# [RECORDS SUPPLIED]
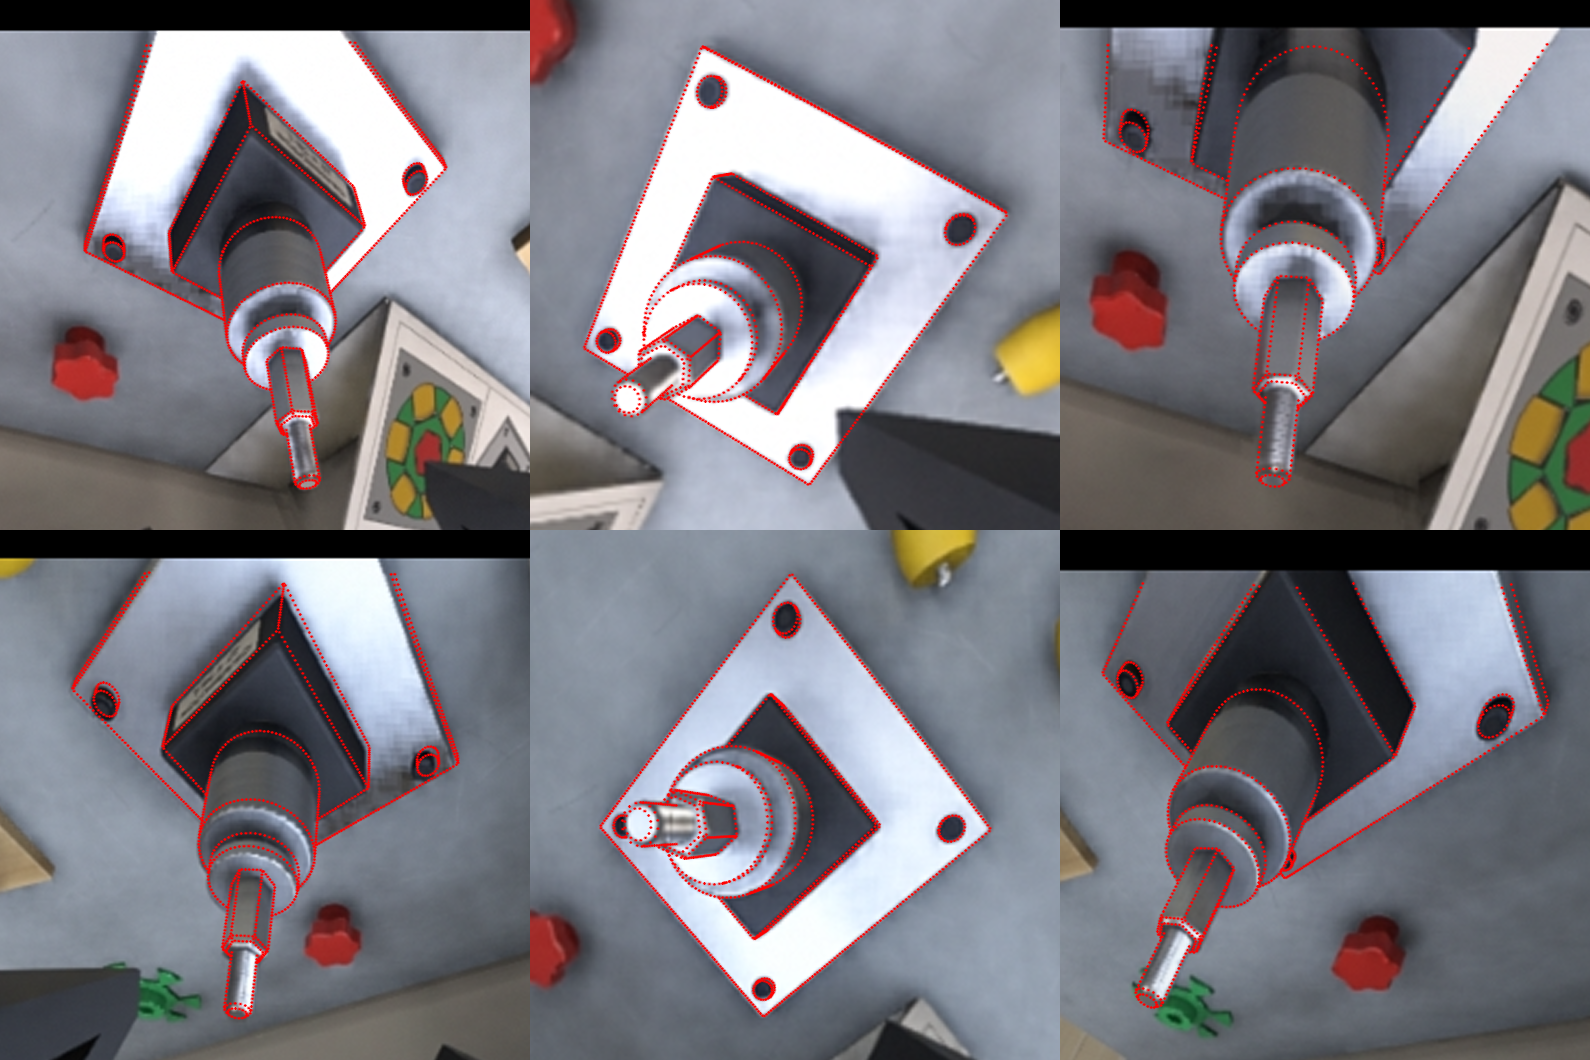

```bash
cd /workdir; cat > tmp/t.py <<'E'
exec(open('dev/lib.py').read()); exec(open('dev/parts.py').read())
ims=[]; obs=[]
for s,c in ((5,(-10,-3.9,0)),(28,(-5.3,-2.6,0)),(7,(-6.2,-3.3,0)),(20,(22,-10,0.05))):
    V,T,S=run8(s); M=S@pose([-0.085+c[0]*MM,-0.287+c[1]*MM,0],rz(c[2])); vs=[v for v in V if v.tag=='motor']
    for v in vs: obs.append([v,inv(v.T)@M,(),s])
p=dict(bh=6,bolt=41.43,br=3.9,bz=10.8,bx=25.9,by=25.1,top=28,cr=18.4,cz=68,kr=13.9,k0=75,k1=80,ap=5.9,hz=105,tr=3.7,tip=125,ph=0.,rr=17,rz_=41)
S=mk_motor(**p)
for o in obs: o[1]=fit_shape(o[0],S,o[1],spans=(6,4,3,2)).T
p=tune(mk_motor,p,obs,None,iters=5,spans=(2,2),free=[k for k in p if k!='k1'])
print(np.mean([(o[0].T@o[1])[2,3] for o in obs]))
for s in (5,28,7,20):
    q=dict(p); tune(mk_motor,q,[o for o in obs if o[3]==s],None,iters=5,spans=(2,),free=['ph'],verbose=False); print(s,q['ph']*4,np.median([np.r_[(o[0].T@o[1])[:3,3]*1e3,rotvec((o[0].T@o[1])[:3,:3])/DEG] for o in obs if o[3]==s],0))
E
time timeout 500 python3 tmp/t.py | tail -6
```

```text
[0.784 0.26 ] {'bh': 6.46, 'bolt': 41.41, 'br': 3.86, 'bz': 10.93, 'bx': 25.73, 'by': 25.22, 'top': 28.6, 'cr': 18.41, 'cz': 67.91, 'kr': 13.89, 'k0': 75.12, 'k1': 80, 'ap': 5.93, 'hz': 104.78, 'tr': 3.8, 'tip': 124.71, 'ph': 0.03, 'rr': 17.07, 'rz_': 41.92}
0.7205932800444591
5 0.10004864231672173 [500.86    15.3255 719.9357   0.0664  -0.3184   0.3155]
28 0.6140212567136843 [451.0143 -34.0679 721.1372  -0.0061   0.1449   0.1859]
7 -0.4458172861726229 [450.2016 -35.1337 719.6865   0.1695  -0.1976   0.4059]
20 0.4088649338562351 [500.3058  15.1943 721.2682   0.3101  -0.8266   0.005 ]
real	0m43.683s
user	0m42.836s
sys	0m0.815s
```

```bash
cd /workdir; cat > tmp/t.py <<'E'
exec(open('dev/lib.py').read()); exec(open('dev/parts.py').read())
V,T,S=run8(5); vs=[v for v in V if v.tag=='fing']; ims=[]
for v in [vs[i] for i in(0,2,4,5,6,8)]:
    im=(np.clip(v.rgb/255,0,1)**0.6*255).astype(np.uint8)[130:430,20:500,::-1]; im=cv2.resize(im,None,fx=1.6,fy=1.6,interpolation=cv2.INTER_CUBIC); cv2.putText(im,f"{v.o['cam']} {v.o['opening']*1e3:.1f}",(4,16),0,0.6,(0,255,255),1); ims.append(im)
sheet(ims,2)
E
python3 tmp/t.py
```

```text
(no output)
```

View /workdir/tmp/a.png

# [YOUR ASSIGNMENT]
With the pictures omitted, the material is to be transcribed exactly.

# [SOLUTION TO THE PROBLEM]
```bash
cd /workdir; cat > tmp/t.py <<'E'
exec(open('dev/lib.py').read()); exec(open('dev/parts.py').read())
ims=[]; obs=[]
for s,c in ((5,(-10,-3.9,0)),(28,(-5.3,-2.6,0)),(7,(-6.2,-3.3,0)),(20,(22,-10,0.05))):
    V,T,S=run8(s); M=S@pose([-0.085+c[0]*MM,-0.287+c[1]*MM,0],rz(c[2])); vs=[v for v in V if v.tag=='motor']
    for v in vs: obs.append([v,inv(v.T)@M,(),s])
p=dict(bh=6,bolt=41.43,br=3.9,bz=10.8,bx=25.9,by=25.1,top=28,cr=18.4,cz=68,kr=13.9,k0=75,k1=80,ap=5.9,hz=105,tr=3.7,tip=125,ph=0.,rr=17,rz_=41)
S=mk_motor(**p)
for o in obs: o[1]=fit_shape(o[0],S,o[1],spans=(6,4,3,2)).T
p=tune(mk_motor,p,obs,None,iters=5,spans=(2,2),free=[k for k in p if k!='k1'])
print(np.mean([(o[0].T@o[1])[2,3] for o in obs]))
for s in (5,28,7,20):
    q=dict(p); tune(mk_motor,q,[o for o in obs if o[3]==s],None,iters=5,spans=(2,),free=['ph'],verbose=False); print(s,q['ph']*4,np.median([np.r_[(o[0].T@o[1])[:3,3]*1e3,rotvec((o[0].T@o[1])[:3,:3])/DEG] for o in obs if o[3]==s],0))
E
time timeout 500 python3 tmp/t.py | tail -6
```

```text
[0.784 0.26 ] {'bh': 6.46, 'bolt': 41.41, 'br': 3.86, 'bz': 10.93, 'bx': 25.73, 'by': 25.22, 'top': 28.6, 'cr': 18.41, 'cz': 67.91, 'kr': 13.89, 'k0': 75.12, 'k1': 80, 'ap': 5.93, 'hz': 104.78, 'tr': 3.8, 'tip': 124.71, 'ph': 0.03, 'rr': 17.07, 'rz_': 41.92}
0.7205932800444591
5 0.10004864231672173 [500.86    15.3255 719.9357   0.0664  -0.3184   0.3155]
28 0.6140212567136843 [451.0143 -34.0679 721.1372  -0.0061   0.1449   0.1859]
7 -0.4458172861726229 [450.2016 -35.1337 719.6865   0.1695  -0.1976   0.4059]
20 0.4088649338562351 [500.3058  15.1943 721.2682   0.3101  -0.8266   0.005 ]
real	0m43.683s
user	0m42.836s
sys	0m0.815s
```

```bash
cd /workdir; cat > tmp/t.py <<'E'
exec(open('dev/lib.py').read()); exec(open('dev/parts.py').read())
V,T,S=run8(5); vs=[v for v in V if v.tag=='fing']; ims=[]
for v in [vs[i] for i in(0,2,4,5,6,8)]:
    im=(np.clip(v.rgb/255,0,1)**0.6*255).astype(np.uint8)[130:430,20:500,::-1]; im=cv2.resize(im,None,fx=1.6,fy=1.6,interpolation=cv2.INTER_CUBIC); cv2.putText(im,f"{v.o['cam']} {v.o['opening']*1e3:.1f}",(4,16),0,0.6,(0,255,255),1); ims.append(im)
sheet(ims,2)
E
python3 tmp/t.py
```

```text
(no output)
```

View /workdir/tmp/a.png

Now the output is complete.